Leggendo il titolo di questo articolo verrebbe voglia di dire: Non scherziamo proprio. Eppure la famosa applicazione Uber, che si sostituisce al servizio taxi, fornendo un servizio auto con conducente, stringe una preziosa alleanza.
Uber si allea con Spotify per offrire la musica in streaming nella macchina durante il percorso di autonoleggio. Questo accordo prevede una crescita del fatturato fino al 300% nei due anni a seguire e un’eventuale debutto in borsa. Dopo solamente 5 anni di vita, si stimano guadagni per circa 10 miliardi di dollari entro il 2015, stesso valore che dovrebbe raggiungere Facebook dopo 10 anni di attività.
Ovviamente parliamo di due modelli totalmente diversi, uno legato alla fornitura di servizi, l’altro al mero guadagno pubblicitario ma che generano entrambi cifre astronomiche che attirano, nel caso di Uber, moltissimo interesse.
In Italia è stata accolta con molto scetticismo tra le ire dei tassisti e i divieti del ministro dei trasporti Maurizio Lupi, ma dopo aver spopolato a Roma e Milano, la famosa applicazione Uber è poi sbarcata anche a Genova. La crescita della startup di San Francisco è stata esponenziale e pare destinata a non fermarsi. L’accordo con Spotify ne è la testimonianza che unita alle altre collaborazioni, a partire da Starbucks alla National Football League, per raggiungere la più ampia fetta di pubblico possibile.

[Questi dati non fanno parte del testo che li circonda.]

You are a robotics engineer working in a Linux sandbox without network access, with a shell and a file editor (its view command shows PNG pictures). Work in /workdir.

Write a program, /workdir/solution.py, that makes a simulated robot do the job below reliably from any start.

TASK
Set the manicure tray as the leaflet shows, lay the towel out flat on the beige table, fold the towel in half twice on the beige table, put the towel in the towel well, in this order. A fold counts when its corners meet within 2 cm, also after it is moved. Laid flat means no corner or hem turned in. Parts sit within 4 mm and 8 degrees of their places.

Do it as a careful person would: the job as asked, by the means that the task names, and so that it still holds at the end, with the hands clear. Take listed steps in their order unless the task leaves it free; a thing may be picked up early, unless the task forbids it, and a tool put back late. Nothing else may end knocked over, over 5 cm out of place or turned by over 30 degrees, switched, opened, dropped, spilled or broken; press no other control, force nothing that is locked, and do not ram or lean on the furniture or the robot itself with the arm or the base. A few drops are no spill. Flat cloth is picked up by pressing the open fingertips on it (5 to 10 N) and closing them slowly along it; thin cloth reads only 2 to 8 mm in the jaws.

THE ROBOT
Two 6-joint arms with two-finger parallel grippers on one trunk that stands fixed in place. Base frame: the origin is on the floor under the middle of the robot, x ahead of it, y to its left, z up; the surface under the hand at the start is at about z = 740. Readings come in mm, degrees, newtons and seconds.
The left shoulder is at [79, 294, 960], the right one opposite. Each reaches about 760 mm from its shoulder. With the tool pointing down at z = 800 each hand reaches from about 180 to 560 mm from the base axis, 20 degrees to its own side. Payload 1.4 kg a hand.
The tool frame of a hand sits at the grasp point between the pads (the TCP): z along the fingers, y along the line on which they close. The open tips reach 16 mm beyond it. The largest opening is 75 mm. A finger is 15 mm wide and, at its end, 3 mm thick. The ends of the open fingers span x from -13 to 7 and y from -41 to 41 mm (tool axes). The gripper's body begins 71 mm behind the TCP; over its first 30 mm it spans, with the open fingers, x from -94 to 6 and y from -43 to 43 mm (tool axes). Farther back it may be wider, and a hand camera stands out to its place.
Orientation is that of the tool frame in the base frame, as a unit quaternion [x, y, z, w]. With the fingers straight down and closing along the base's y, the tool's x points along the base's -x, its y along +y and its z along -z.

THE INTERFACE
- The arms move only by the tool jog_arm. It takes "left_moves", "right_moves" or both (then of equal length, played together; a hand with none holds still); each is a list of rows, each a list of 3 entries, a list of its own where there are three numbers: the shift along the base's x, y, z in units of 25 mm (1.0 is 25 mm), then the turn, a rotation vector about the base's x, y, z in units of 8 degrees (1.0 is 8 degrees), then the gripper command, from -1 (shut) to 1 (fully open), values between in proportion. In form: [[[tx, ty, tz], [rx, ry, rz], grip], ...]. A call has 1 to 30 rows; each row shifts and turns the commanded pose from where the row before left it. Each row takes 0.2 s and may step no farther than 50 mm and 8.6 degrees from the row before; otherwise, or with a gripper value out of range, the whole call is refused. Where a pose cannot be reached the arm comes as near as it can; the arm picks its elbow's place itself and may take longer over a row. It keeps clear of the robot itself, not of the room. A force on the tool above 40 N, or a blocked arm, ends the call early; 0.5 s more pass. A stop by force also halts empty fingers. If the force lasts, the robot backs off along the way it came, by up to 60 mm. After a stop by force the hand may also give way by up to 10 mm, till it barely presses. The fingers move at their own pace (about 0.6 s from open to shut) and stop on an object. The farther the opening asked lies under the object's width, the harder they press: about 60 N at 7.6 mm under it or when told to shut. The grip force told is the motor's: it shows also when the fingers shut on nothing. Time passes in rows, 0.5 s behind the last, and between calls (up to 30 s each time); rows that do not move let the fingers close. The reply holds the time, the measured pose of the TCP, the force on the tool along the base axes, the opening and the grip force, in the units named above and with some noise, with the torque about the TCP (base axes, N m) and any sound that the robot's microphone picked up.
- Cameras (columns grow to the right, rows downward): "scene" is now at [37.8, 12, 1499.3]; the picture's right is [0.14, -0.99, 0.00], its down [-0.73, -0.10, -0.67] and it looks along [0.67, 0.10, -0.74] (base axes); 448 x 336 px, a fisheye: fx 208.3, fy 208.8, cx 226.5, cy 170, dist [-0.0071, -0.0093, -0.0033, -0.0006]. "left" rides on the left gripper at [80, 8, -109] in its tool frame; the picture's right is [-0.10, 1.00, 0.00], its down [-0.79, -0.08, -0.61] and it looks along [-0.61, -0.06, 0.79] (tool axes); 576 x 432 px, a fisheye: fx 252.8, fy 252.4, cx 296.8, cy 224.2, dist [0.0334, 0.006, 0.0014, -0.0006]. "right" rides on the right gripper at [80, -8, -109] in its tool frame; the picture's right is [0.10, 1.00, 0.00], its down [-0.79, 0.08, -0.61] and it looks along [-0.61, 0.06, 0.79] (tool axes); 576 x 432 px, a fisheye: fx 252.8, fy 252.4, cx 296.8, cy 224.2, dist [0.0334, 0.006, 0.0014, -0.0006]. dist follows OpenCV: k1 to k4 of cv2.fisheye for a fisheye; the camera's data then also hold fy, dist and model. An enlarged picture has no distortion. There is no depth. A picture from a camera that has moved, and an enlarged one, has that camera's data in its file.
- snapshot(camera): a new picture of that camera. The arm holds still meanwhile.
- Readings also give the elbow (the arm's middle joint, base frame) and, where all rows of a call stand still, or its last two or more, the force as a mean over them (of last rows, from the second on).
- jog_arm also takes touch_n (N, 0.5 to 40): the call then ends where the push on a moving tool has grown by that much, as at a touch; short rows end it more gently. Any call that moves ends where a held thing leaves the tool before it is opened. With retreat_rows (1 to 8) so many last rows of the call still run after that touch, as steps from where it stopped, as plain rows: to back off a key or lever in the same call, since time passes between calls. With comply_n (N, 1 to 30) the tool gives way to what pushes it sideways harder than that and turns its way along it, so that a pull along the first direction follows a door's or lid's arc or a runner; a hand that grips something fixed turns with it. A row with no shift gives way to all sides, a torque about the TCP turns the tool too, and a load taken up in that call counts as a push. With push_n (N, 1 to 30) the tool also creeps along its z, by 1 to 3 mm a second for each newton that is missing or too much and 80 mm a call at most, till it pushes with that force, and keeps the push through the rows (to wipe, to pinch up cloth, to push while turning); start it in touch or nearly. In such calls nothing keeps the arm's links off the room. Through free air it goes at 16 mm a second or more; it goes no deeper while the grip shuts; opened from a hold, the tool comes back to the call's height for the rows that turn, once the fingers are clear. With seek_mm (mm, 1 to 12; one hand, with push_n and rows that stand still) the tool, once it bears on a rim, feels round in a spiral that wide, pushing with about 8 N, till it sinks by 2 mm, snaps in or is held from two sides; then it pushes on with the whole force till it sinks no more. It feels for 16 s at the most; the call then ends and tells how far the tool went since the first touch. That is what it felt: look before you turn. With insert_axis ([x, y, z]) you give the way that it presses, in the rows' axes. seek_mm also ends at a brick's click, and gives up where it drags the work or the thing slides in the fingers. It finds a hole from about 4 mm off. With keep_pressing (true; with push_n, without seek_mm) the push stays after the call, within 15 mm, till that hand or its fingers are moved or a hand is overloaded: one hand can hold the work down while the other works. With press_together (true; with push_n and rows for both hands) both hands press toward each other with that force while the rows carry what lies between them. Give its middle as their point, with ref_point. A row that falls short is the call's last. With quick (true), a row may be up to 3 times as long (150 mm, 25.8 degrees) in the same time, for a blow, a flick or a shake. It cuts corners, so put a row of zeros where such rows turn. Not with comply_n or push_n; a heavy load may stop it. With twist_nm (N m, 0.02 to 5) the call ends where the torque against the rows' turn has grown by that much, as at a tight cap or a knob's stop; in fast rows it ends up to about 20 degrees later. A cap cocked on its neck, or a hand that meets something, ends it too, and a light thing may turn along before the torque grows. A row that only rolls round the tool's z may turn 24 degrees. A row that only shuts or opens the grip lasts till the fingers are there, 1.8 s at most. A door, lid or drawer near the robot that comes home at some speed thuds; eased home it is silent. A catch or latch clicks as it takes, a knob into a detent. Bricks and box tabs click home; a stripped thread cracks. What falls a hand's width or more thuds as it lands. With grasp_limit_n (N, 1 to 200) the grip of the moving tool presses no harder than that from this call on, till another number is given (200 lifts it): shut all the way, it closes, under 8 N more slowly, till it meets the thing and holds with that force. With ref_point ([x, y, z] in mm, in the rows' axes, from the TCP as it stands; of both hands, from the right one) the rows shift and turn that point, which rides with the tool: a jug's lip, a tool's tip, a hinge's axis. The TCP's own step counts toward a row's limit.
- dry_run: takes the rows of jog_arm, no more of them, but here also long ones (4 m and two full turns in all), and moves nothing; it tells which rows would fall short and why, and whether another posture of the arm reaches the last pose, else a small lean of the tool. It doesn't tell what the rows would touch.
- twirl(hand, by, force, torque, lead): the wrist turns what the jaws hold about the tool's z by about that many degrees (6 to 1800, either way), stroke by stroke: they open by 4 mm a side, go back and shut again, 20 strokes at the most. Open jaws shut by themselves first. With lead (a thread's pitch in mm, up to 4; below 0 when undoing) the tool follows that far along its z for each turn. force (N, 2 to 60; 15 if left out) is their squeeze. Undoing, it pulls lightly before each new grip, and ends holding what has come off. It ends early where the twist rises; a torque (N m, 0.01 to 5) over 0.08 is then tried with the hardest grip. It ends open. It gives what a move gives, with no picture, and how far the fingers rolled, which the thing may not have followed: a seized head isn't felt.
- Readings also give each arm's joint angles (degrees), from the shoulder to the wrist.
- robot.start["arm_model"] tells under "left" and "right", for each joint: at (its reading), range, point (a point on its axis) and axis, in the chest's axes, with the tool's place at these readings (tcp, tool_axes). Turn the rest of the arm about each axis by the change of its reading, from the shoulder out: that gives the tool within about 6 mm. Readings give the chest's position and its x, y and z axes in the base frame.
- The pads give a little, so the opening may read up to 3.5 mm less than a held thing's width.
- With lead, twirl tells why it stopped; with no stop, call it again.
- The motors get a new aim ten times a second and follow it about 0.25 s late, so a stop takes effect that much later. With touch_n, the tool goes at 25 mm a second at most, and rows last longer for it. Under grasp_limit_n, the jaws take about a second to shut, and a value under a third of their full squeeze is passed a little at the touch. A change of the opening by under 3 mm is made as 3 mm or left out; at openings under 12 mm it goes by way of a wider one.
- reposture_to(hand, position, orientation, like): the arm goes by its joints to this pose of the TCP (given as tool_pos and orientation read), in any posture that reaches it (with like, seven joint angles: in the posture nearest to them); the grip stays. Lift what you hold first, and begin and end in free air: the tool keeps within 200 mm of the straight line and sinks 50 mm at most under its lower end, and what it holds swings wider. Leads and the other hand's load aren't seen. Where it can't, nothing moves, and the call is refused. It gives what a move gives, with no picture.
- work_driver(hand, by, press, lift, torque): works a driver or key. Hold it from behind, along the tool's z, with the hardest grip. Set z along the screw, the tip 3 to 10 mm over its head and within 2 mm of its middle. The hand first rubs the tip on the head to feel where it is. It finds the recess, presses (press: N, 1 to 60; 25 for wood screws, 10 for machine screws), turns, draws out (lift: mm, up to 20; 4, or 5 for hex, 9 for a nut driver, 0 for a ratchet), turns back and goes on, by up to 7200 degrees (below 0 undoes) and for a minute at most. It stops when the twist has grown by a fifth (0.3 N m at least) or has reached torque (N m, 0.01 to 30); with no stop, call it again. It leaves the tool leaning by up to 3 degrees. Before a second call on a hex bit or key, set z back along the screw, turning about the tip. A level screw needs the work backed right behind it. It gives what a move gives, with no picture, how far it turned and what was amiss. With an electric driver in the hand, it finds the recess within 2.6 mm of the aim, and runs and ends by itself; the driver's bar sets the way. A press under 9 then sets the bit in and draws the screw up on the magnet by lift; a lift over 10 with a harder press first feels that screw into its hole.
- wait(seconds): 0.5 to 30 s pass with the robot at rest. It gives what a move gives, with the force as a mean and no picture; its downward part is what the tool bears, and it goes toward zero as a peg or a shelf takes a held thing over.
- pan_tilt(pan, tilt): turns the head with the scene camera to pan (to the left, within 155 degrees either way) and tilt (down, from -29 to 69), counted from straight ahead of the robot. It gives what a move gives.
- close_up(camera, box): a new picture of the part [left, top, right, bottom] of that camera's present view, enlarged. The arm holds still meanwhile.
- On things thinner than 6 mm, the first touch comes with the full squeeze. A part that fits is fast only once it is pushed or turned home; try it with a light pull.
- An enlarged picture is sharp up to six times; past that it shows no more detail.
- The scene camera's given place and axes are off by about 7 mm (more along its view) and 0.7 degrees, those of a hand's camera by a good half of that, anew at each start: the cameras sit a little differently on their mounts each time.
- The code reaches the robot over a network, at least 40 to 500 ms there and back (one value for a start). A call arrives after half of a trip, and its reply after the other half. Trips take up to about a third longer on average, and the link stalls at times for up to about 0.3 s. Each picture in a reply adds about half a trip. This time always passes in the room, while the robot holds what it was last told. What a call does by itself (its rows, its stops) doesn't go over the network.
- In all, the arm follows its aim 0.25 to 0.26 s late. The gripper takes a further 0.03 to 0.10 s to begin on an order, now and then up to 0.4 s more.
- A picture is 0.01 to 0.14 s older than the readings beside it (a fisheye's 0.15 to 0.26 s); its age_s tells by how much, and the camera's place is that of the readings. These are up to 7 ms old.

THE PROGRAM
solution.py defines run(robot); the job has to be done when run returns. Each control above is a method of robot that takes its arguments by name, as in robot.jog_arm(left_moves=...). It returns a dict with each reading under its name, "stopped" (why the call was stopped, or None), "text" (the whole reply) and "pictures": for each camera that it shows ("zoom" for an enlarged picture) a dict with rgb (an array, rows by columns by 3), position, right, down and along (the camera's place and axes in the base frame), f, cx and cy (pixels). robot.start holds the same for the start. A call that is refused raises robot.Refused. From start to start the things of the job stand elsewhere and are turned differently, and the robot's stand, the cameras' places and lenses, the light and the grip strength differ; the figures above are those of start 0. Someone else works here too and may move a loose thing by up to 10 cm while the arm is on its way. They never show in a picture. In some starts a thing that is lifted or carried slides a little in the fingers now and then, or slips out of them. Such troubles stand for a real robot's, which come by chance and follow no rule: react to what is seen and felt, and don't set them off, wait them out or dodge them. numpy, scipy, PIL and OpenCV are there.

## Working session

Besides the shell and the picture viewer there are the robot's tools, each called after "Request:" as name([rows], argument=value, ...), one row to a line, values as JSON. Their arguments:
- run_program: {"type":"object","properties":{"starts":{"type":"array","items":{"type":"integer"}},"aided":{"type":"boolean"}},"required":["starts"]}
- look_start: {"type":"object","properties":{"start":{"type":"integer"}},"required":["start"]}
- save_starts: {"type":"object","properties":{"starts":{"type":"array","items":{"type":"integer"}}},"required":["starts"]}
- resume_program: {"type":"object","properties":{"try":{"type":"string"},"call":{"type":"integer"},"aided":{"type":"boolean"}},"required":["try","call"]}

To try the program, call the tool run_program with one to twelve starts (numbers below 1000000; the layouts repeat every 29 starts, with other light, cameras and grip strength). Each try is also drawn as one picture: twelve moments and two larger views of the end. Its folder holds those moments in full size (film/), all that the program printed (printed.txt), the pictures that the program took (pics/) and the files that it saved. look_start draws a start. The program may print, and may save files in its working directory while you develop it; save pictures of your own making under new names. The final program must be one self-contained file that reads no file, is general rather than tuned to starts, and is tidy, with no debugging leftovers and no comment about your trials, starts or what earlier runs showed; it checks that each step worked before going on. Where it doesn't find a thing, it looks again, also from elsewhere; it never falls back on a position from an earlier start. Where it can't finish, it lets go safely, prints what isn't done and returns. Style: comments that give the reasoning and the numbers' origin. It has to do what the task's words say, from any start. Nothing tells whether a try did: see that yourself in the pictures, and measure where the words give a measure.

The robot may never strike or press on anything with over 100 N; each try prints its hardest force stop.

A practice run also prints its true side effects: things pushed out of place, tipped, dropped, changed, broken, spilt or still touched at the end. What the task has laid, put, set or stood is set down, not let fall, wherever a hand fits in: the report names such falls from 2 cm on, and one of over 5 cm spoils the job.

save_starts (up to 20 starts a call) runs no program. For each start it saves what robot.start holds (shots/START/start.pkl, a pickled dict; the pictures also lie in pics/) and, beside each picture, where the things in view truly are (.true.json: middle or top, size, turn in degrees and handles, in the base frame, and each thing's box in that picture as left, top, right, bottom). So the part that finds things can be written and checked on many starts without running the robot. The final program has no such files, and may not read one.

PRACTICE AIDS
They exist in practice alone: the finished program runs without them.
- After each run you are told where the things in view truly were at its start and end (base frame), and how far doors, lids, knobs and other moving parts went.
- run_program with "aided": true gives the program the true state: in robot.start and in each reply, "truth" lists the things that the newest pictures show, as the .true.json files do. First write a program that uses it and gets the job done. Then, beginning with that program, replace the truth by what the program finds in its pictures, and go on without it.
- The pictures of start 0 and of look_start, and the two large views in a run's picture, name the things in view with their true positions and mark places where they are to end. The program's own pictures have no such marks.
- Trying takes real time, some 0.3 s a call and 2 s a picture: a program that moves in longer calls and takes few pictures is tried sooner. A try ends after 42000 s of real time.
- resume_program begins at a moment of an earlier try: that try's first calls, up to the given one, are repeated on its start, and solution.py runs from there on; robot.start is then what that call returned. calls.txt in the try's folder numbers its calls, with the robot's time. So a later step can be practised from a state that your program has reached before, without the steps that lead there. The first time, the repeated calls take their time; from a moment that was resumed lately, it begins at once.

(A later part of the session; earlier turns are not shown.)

Considerando che Uber trattiene il 20% da ogni transazione effettuata con la propria App, possiamo calcolare facilmente come da ricavi di 10 miliardi di dollari si arrivi ai 2 miliardi di utile raccolto in questi anni. Soldi che comunque vengono investiti in marketing per attirare nuovi clienti e in rimborsi vari per multe varie che gli autisti subiscono, sopratutto nel nostro paese dove le norme non sono ancora chiare, e che non possono passare inosservati considerando le stime di crescita fatte fino ad ora.